The Finance Ministry amended the Prevention of Money Laundering (Maintenance of Records) Rules to broaden the scope of Know Your Customer (KYC) standards to include Politically Exposed Persons (PEPs), non-profit organisations (NPOs), and those dealing in virtual digital assets (VDAs) as reporting entities.
Who are Politically Exposed Individuals (PEI)?
- PEPs are individuals who have been entrusted with prominent public functions by a foreign country, according to the Finance Ministry’s modified PML Rules.
- Heads of state or governments, senior politicians, senior government or judicial or military officers, senior executives of state-owned enterprises, and key political party officials are all included.
- Banks and financial institutions must keep records of PEP financial transactions and share them with the Enforcement Directorate when requested.
Other significant changes made
Keeping track of NPO/NGOs’ financial transactions
- Financial institutions must register the details of their NGO clients on the Niti Aayog’s Darpan portal.
- They must keep the record for five years after the business relationship between a client and a reporting entity ends or the account is closed, whichever comes first.
Beneficial owners’ definition is being tightened
- The PMLA rules have been amended to tighten the definition of beneficial owners under the anti-money laundering law.

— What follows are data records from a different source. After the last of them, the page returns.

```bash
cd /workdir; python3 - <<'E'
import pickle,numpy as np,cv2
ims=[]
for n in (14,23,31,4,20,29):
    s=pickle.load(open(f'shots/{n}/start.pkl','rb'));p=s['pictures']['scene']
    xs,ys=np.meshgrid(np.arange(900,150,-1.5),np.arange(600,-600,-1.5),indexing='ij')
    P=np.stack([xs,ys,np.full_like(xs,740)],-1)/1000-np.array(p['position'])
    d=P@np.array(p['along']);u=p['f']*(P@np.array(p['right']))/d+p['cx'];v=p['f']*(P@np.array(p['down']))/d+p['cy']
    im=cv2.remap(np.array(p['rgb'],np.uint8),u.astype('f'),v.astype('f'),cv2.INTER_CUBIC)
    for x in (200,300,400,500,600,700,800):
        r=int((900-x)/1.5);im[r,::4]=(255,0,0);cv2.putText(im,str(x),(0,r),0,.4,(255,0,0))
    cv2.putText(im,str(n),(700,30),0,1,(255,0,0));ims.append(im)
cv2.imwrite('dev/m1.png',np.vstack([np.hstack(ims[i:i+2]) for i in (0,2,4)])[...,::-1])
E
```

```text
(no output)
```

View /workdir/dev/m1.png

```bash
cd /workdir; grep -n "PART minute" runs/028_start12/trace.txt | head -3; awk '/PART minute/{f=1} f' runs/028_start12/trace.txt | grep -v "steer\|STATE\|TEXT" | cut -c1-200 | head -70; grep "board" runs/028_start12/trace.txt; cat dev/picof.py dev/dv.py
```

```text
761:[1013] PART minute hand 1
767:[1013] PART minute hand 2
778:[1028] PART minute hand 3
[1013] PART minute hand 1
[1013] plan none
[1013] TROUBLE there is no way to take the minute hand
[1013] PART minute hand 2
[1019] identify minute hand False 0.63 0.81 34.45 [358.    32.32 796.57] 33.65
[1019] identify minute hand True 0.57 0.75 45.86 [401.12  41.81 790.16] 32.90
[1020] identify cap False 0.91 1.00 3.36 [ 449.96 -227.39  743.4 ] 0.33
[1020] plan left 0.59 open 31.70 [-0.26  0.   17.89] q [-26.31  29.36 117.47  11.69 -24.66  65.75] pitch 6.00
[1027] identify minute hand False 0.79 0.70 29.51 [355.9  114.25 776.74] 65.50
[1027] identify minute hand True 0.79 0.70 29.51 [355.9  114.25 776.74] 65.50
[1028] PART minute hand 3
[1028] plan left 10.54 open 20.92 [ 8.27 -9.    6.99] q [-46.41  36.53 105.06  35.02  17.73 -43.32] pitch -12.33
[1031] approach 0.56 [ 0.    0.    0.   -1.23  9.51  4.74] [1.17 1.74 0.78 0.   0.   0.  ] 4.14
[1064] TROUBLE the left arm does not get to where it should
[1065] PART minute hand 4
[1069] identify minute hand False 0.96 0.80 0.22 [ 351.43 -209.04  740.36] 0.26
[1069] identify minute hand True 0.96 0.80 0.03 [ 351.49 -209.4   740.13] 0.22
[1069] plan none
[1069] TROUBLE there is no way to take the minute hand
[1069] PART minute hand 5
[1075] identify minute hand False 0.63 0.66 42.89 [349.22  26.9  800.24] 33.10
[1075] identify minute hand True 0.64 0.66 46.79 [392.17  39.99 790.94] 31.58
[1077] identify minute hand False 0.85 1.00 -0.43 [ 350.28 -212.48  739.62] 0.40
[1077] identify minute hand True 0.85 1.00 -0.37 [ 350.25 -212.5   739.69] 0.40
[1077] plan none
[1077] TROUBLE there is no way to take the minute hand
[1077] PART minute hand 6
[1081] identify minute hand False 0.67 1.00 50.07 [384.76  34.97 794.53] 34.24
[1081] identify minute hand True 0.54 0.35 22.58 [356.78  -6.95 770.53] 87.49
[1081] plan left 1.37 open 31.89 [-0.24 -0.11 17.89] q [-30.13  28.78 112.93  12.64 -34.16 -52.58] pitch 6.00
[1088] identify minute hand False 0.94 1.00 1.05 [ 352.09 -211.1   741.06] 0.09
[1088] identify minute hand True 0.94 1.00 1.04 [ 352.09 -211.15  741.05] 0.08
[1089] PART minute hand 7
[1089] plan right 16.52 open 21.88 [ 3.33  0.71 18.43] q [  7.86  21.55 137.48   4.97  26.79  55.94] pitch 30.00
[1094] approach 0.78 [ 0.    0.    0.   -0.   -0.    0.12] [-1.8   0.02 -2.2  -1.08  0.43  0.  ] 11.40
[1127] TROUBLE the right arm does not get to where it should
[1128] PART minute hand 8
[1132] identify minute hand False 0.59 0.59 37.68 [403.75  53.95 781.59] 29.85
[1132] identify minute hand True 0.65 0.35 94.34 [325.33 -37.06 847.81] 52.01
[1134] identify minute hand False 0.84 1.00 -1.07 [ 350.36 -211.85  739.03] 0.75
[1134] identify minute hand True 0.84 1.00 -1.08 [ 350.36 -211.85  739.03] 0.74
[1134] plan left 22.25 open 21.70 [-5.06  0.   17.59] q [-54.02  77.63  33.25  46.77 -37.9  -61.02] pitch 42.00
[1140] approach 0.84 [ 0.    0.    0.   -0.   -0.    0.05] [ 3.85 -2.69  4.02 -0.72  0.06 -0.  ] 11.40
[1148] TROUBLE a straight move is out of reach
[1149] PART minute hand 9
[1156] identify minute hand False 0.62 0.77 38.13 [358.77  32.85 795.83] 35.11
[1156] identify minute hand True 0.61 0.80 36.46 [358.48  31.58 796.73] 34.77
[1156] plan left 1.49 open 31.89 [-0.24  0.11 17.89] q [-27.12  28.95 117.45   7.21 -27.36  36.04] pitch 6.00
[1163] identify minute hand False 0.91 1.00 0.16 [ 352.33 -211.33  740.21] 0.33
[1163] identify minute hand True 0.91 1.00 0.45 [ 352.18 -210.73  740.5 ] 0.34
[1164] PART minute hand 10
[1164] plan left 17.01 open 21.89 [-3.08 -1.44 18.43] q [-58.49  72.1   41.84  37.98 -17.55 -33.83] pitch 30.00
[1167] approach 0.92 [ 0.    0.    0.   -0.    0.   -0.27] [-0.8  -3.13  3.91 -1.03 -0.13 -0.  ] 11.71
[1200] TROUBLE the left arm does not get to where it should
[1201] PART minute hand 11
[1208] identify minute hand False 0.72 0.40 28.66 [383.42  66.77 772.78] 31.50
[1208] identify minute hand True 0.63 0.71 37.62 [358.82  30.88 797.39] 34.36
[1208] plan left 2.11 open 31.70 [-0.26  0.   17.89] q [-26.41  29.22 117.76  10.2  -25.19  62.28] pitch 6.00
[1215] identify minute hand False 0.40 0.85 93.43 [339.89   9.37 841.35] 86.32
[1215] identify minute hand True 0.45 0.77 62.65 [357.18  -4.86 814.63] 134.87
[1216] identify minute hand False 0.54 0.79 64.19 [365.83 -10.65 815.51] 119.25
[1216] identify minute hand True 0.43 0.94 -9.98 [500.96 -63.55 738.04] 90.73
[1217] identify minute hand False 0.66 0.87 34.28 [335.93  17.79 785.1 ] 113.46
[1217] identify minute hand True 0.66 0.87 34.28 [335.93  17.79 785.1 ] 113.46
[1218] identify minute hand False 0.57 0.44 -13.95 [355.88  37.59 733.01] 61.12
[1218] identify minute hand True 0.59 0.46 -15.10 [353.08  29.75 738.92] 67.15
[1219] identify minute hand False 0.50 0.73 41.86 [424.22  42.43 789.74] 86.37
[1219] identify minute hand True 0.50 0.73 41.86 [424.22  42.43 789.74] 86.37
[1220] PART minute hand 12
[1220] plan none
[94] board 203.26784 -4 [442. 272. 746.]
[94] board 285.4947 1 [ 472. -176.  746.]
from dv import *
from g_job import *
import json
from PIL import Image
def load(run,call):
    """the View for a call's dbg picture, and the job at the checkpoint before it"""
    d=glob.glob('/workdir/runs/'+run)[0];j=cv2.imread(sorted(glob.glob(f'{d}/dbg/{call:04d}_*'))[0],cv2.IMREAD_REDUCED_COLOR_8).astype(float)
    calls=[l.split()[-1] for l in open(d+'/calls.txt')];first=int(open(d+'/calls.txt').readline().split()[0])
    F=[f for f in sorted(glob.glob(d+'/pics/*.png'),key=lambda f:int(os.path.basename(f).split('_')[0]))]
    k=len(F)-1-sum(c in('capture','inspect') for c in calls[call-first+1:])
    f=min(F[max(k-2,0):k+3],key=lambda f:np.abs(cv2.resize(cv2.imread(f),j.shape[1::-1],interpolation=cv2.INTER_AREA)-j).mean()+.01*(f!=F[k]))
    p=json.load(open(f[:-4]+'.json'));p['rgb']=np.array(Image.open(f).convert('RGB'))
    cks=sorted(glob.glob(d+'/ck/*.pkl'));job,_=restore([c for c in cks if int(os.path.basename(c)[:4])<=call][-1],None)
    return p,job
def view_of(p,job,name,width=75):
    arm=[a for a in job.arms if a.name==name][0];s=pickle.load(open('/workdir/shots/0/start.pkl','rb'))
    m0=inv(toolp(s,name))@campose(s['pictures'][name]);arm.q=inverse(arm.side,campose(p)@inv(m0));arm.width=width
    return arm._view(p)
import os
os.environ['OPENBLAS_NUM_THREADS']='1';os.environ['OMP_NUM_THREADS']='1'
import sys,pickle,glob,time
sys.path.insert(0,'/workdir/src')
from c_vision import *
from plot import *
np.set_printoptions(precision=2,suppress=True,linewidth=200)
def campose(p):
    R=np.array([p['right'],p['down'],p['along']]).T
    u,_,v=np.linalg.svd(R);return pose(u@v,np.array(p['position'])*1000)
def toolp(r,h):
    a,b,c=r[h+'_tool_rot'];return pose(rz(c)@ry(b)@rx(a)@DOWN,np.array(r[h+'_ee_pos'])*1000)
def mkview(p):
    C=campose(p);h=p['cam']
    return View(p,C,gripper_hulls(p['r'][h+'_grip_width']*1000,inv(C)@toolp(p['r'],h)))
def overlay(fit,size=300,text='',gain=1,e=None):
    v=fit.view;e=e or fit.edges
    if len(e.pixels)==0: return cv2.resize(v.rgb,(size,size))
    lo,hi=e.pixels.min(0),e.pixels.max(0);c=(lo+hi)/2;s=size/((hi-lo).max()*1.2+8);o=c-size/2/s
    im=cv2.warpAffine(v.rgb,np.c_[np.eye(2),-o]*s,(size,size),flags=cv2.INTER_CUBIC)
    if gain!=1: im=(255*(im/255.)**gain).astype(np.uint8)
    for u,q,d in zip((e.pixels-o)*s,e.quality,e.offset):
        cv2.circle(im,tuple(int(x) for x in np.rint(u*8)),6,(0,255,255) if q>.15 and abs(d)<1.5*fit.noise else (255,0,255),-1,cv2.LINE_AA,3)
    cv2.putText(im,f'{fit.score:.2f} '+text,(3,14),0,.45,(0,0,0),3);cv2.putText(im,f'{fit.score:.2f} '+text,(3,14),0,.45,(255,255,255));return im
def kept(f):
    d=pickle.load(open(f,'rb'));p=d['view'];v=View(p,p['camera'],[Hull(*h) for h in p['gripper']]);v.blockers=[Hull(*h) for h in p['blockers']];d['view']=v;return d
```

- According to the amendments, any individual or group with 10% ownership in a’reporting entity’s client is now considered a beneficial owner, as opposed to the previous 25% ownership threshold.
- Banks and financial institutions, real estate and jewellery firms, casino intermediaries, and crypto or virtual digital assets are among the reporting entities.
Information gathering from clients
- Under anti-money laundering legislation, reporting entities such as banks and cryptocurrency platforms are required to collect information from their clients.
- Previously, these entities were required to keep KYC details or records of documents proving their clients’ identities, as well as account files and business correspondence relating to clients.
- They will now be required to collect information about their clients’ registered office address and principal place of business.
- Furthermore, they are required to keep a record of all transactions, including cash transactions exceeding Rs 10 lakh.
Why is this being done?
- FATF assessment: The amendments are significant in light of India’s proposed FATF assessment, which is expected later this year.
- Risk-management systems: One of the FATF’s 40 recommendations is that financial institutions have risk-management systems in place to identify domestic and international PEPs.
- Remove ambiguities: The overarching goal is to achieve legal uniformity and eliminate ambiguities prior to the FATF assessment.